May 14 2008
The Time Traveling Radio : Part 3 – B
Just a quick note. The “DCS” and “MOSI” pin labels in my Part 3 photos are incorrect. DCS is for NEXT and MOSI is for PREVIOUS. Unfortunately, I was looking at a bad schematic when annotating my photo instead of my own notes. Ah, well. Below is a scratched up revision. I don’t have the patience to make a whole new one.
Also, I was originally going to use a flip-flop to do the rotary encoder work. However, I encountered two things: First, the examples of doing it suck. It’s just people copying others diagrams without any real explanations. Second, I would need to debounce the encoder output with hardware. If I use a MCU I can do it in code.
Long story short, by the time I looked at debounce parts, loss of functionality, flaky flip flopping, and all the other parts, it ends up taking less time and energy to just use a MCU, so that’s what I’m doing. I’m doing the “smoke test” using an Arduino (since development time is quick) but will use a ATTINY2313 for the final project.
Once again, I’ve re-affirmed my liking of the Arduino. It allows you to very quickly test things out–it was the Arduino test that helped me discover the MOSI/DCS mixup. All with a couple lines of code and a tiny bit of breadboarding.
So far, I’ve got the Arduino driving the MOD-MP3 forwards and backwards. It needs about 100ms of ON/HIGH time on the transistors to get it to trigger. You don’t want to hold it too long at HIGH, because then the player will think you want to change the volume. I’ll experiment a bit and see what the range is. I also need to try and get the play/pause feature working.

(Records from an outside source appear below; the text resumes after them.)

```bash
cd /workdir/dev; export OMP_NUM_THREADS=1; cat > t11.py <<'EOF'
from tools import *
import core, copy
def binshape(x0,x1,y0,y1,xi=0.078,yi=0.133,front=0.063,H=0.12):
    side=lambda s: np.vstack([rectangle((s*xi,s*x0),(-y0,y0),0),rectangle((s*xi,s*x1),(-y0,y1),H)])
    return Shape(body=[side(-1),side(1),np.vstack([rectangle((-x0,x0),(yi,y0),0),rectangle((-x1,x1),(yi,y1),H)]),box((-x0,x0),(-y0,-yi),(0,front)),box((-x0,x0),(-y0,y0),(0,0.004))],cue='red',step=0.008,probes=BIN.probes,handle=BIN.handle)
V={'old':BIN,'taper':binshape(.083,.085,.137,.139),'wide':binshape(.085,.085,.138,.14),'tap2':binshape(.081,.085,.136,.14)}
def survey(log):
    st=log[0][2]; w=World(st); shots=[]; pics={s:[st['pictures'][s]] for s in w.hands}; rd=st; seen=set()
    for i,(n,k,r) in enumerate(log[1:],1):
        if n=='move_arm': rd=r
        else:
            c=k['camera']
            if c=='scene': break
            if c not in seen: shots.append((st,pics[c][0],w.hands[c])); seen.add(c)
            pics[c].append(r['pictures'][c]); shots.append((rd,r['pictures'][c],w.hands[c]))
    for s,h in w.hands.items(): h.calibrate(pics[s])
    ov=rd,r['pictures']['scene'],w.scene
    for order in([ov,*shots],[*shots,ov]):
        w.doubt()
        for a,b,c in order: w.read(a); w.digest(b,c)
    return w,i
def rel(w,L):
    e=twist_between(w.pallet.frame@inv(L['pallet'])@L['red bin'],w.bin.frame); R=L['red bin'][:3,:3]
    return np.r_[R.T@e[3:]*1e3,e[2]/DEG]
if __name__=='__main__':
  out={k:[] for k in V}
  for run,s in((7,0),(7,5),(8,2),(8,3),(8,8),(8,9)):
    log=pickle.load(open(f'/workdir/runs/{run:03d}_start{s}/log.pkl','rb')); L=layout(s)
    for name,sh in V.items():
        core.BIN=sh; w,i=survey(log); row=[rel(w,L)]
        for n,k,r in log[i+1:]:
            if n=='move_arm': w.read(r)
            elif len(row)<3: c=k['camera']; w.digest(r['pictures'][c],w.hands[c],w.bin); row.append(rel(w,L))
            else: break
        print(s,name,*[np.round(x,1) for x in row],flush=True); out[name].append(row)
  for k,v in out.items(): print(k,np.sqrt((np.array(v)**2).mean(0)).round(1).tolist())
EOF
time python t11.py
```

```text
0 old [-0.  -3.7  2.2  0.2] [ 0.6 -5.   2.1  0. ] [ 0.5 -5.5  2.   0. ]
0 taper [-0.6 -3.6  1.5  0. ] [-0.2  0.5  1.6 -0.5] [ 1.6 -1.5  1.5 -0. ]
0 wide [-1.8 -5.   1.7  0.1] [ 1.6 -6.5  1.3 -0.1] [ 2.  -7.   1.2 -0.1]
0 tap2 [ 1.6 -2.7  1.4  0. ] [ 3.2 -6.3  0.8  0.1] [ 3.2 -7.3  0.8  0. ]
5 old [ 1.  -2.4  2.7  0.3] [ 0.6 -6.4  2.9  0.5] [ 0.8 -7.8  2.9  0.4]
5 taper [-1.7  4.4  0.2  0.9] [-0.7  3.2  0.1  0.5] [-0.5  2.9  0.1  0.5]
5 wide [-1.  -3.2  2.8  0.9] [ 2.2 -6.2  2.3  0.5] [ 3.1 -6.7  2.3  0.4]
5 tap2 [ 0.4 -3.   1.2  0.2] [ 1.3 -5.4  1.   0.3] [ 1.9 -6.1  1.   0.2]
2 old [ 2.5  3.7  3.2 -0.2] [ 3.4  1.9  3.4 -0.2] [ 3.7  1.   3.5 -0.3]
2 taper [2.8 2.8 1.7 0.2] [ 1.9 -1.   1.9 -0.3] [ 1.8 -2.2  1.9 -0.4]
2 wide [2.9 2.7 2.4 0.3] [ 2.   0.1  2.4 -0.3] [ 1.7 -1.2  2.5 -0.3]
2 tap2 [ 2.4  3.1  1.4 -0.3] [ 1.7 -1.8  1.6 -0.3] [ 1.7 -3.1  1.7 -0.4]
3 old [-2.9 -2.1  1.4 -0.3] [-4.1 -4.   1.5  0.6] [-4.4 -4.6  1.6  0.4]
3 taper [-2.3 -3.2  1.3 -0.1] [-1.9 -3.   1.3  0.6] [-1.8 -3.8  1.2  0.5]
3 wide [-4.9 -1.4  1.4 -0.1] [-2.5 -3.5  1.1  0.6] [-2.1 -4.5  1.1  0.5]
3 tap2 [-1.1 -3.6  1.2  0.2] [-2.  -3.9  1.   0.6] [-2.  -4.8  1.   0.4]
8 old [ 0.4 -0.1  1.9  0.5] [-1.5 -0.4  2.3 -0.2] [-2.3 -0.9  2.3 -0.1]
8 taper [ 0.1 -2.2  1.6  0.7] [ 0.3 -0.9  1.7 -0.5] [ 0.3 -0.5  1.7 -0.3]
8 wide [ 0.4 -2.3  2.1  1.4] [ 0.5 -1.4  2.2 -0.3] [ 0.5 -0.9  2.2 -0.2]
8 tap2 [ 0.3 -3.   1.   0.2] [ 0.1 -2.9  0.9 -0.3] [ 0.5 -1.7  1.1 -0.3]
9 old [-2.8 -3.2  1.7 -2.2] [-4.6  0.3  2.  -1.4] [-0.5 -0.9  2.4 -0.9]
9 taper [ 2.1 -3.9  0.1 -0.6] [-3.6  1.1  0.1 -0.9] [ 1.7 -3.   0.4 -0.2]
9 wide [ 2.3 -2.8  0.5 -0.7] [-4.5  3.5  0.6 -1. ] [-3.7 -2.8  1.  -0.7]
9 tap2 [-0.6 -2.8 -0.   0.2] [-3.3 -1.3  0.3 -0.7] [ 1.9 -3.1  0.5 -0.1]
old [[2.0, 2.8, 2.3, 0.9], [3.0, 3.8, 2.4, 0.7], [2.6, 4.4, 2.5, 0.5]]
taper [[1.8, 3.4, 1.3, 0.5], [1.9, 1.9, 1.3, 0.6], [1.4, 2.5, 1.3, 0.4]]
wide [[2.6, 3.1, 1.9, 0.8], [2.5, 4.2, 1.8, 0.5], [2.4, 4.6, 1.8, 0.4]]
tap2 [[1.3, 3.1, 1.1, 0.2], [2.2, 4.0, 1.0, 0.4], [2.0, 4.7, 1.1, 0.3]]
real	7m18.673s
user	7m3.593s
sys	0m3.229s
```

2 Responses to “The Time Traveling Radio : Part 3 – B”


Part of the issue is that I’m trying to use components on hand (I have a couple of cheap Panasonic rotary encoders available). The challenge, too, is that I’m trying to fit it into an existing radio, so it’s often the “luck of the draw” as to whether a component will fit or not.
I might give the debouncer & flip-flop a try again. I’m having a hard time getting the microcontroller to “pause” the MP3 player. Pretty annoying, as a crappy un-debounced pushbutton works fine, but a pure electronic switch (transistor) doesn’t. Sometimes the simple problems are the hardest to solve.